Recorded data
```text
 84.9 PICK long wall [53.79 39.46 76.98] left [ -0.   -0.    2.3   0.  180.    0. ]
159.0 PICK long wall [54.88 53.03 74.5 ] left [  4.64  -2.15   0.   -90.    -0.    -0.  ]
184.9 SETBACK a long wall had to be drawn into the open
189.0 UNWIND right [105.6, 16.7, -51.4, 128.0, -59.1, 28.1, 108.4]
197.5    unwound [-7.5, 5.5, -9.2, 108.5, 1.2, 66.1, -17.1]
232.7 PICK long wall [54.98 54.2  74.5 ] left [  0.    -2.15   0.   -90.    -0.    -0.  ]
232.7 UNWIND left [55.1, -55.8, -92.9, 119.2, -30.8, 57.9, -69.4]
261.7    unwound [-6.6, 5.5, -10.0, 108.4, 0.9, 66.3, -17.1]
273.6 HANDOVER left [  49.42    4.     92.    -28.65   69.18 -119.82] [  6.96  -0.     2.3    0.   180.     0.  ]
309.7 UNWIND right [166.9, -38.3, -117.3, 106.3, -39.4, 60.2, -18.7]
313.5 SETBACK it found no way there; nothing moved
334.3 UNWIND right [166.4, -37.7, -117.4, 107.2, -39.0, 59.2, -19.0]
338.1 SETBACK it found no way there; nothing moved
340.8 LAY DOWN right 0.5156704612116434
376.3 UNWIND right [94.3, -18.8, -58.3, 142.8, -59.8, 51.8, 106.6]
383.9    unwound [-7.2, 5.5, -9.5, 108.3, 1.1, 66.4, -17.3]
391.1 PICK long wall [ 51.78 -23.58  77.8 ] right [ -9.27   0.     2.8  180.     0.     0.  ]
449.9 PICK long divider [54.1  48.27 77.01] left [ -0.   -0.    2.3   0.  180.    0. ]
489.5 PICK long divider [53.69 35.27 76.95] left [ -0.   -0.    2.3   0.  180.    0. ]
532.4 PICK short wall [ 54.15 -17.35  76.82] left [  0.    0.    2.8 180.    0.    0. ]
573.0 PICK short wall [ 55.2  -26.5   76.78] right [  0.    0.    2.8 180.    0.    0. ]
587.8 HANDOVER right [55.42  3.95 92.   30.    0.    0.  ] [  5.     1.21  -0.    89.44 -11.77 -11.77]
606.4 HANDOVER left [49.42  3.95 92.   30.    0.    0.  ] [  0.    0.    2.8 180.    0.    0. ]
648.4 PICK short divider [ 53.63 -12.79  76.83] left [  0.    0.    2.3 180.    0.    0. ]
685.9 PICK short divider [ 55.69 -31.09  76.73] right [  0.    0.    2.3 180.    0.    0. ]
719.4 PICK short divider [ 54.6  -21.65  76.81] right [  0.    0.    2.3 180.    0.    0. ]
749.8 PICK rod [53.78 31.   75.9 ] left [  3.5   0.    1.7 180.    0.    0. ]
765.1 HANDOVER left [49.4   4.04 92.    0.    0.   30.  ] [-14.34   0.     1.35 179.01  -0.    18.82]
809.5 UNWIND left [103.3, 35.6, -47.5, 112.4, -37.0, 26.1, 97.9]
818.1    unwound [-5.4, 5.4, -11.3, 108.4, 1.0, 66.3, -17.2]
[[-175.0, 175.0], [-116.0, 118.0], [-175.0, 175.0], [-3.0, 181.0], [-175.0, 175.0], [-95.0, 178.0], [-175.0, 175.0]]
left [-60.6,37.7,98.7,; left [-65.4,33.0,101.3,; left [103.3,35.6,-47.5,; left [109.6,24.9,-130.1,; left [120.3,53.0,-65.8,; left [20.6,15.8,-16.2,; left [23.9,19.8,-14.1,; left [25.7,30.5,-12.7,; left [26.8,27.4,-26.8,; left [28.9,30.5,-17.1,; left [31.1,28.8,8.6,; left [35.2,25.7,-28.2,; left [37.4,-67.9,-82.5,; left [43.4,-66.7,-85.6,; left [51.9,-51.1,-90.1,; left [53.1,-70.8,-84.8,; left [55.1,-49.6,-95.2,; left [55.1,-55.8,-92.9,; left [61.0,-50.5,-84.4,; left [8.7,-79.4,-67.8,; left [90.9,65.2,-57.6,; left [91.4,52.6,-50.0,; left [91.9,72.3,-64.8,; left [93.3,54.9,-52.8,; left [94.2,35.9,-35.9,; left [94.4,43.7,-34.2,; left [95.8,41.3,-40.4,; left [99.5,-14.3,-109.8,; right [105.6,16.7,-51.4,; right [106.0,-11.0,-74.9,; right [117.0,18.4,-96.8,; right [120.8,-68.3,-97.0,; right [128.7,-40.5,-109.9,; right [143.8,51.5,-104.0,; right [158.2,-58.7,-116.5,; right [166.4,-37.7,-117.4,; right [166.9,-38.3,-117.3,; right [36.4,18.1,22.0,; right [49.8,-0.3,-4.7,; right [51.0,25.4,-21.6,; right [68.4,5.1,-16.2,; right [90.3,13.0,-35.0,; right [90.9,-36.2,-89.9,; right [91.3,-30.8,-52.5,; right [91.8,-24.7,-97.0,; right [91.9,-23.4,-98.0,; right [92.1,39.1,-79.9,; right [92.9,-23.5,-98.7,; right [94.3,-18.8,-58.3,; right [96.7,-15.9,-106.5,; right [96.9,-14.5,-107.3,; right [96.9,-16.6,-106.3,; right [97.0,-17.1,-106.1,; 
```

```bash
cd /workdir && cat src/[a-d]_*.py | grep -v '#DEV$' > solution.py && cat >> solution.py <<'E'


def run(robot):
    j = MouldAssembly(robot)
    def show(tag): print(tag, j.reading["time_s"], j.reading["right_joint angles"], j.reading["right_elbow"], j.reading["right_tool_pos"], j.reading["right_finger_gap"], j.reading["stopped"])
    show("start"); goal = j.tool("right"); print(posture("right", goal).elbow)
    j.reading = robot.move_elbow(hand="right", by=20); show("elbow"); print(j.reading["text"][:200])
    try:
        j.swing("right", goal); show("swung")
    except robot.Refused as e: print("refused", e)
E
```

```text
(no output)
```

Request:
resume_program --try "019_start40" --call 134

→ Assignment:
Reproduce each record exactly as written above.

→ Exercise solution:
```text
 84.9 PICK long wall [53.79 39.46 76.98] left [ -0.   -0.    2.3   0.  180.    0. ]
159.0 PICK long wall [54.88 53.03 74.5 ] left [  4.64  -2.15   0.   -90.    -0.    -0.  ]
184.9 SETBACK a long wall had to be drawn into the open
189.0 UNWIND right [105.6, 16.7, -51.4, 128.0, -59.1, 28.1, 108.4]
197.5    unwound [-7.5, 5.5, -9.2, 108.5, 1.2, 66.1, -17.1]
232.7 PICK long wall [54.98 54.2  74.5 ] left [  0.    -2.15   0.   -90.    -0.    -0.  ]
232.7 UNWIND left [55.1, -55.8, -92.9, 119.2, -30.8, 57.9, -69.4]
261.7    unwound [-6.6, 5.5, -10.0, 108.4, 0.9, 66.3, -17.1]
273.6 HANDOVER left [  49.42    4.     92.    -28.65   69.18 -119.82] [  6.96  -0.     2.3    0.   180.     0.  ]
309.7 UNWIND right [166.9, -38.3, -117.3, 106.3, -39.4, 60.2, -18.7]
313.5 SETBACK it found no way there; nothing moved
334.3 UNWIND right [166.4, -37.7, -117.4, 107.2, -39.0, 59.2, -19.0]
338.1 SETBACK it found no way there; nothing moved
340.8 LAY DOWN right 0.5156704612116434
376.3 UNWIND right [94.3, -18.8, -58.3, 142.8, -59.8, 51.8, 106.6]
383.9    unwound [-7.2, 5.5, -9.5, 108.3, 1.1, 66.4, -17.3]
391.1 PICK long wall [ 51.78 -23.58  77.8 ] right [ -9.27   0.     2.8  180.     0.     0.  ]
449.9 PICK long divider [54.1  48.27 77.01] left [ -0.   -0.    2.3   0.  180.    0. ]
489.5 PICK long divider [53.69 35.27 76.95] left [ -0.   -0.    2.3   0.  180.    0. ]
532.4 PICK short wall [ 54.15 -17.35  76.82] left [  0.    0.    2.8 180.    0.    0. ]
573.0 PICK short wall [ 55.2  -26.5   76.78] right [  0.    0.    2.8 180.    0.    0. ]
587.8 HANDOVER right [55.42  3.95 92.   30.    0.    0.  ] [  5.     1.21  -0.    89.44 -11.77 -11.77]
606.4 HANDOVER left [49.42  3.95 92.   30.    0.    0.  ] [  0.    0.    2.8 180.    0.    0. ]
648.4 PICK short divider [ 53.63 -12.79  76.83] left [  0.    0.    2.3 180.    0.    0. ]
685.9 PICK short divider [ 55.69 -31.09  76.73] right [  0.    0.    2.3 180.    0.    0. ]
719.4 PICK short divider [ 54.6  -21.65  76.81] right [  0.    0.    2.3 180.    0.    0. ]
749.8 PICK rod [53.78 31.   75.9 ] left [  3.5   0.    1.7 180.    0.    0. ]
765.1 HANDOVER left [49.4   4.04 92.    0.    0.   30.  ] [-14.34   0.     1.35 179.01  -0.    18.82]
809.5 UNWIND left [103.3, 35.6, -47.5, 112.4, -37.0, 26.1, 97.9]
818.1    unwound [-5.4, 5.4, -11.3, 108.4, 1.0, 66.3, -17.2]
[[-175.0, 175.0], [-116.0, 118.0], [-175.0, 175.0], [-3.0, 181.0], [-175.0, 175.0], [-95.0, 178.0], [-175.0, 175.0]]
left [-60.6,37.7,98.7,; left [-65.4,33.0,101.3,; left [103.3,35.6,-47.5,; left [109.6,24.9,-130.1,; left [120.3,53.0,-65.8,; left [20.6,15.8,-16.2,; left [23.9,19.8,-14.1,; left [25.7,30.5,-12.7,; left [26.8,27.4,-26.8,; left [28.9,30.5,-17.1,; left [31.1,28.8,8.6,; left [35.2,25.7,-28.2,; left [37.4,-67.9,-82.5,; left [43.4,-66.7,-85.6,; left [51.9,-51.1,-90.1,; left [53.1,-70.8,-84.8,; left [55.1,-49.6,-95.2,; left [55.1,-55.8,-92.9,; left [61.0,-50.5,-84.4,; left [8.7,-79.4,-67.8,; left [90.9,65.2,-57.6,; left [91.4,52.6,-50.0,; left [91.9,72.3,-64.8,; left [93.3,54.9,-52.8,; left [94.2,35.9,-35.9,; left [94.4,43.7,-34.2,; left [95.8,41.3,-40.4,; left [99.5,-14.3,-109.8,; right [105.6,16.7,-51.4,; right [106.0,-11.0,-74.9,; right [117.0,18.4,-96.8,; right [120.8,-68.3,-97.0,; right [128.7,-40.5,-109.9,; right [143.8,51.5,-104.0,; right [158.2,-58.7,-116.5,; right [166.4,-37.7,-117.4,; right [166.9,-38.3,-117.3,; right [36.4,18.1,22.0,; right [49.8,-0.3,-4.7,; right [51.0,25.4,-21.6,; right [68.4,5.1,-16.2,; right [90.3,13.0,-35.0,; right [90.9,-36.2,-89.9,; right [91.3,-30.8,-52.5,; right [91.8,-24.7,-97.0,; right [91.9,-23.4,-98.0,; right [92.1,39.1,-79.9,; right [92.9,-23.5,-98.7,; right [94.3,-18.8,-58.3,; right [96.7,-15.9,-106.5,; right [96.9,-14.5,-107.3,; right [96.9,-16.6,-106.3,; right [97.0,-17.1,-106.1,; 
```

```bash
cd /workdir && cat src/[a-d]_*.py | grep -v '#DEV$' > solution.py && cat >> solution.py <<'E'


def run(robot):
    j = MouldAssembly(robot)
    def show(tag): print(tag, j.reading["time_s"], j.reading["right_joint angles"], j.reading["right_elbow"], j.reading["right_tool_pos"], j.reading["right_finger_gap"], j.reading["stopped"])
    show("start"); goal = j.tool("right"); print(posture("right", goal).elbow)
    j.reading = robot.move_elbow(hand="right", by=20); show("elbow"); print(j.reading["text"][:200])
    try:
        j.swing("right", goal); show("swung")
    except robot.Refused as e: print("refused", e)
E
```

```text
(no output)
```

Request:
resume_program --try "019_start40" --call 134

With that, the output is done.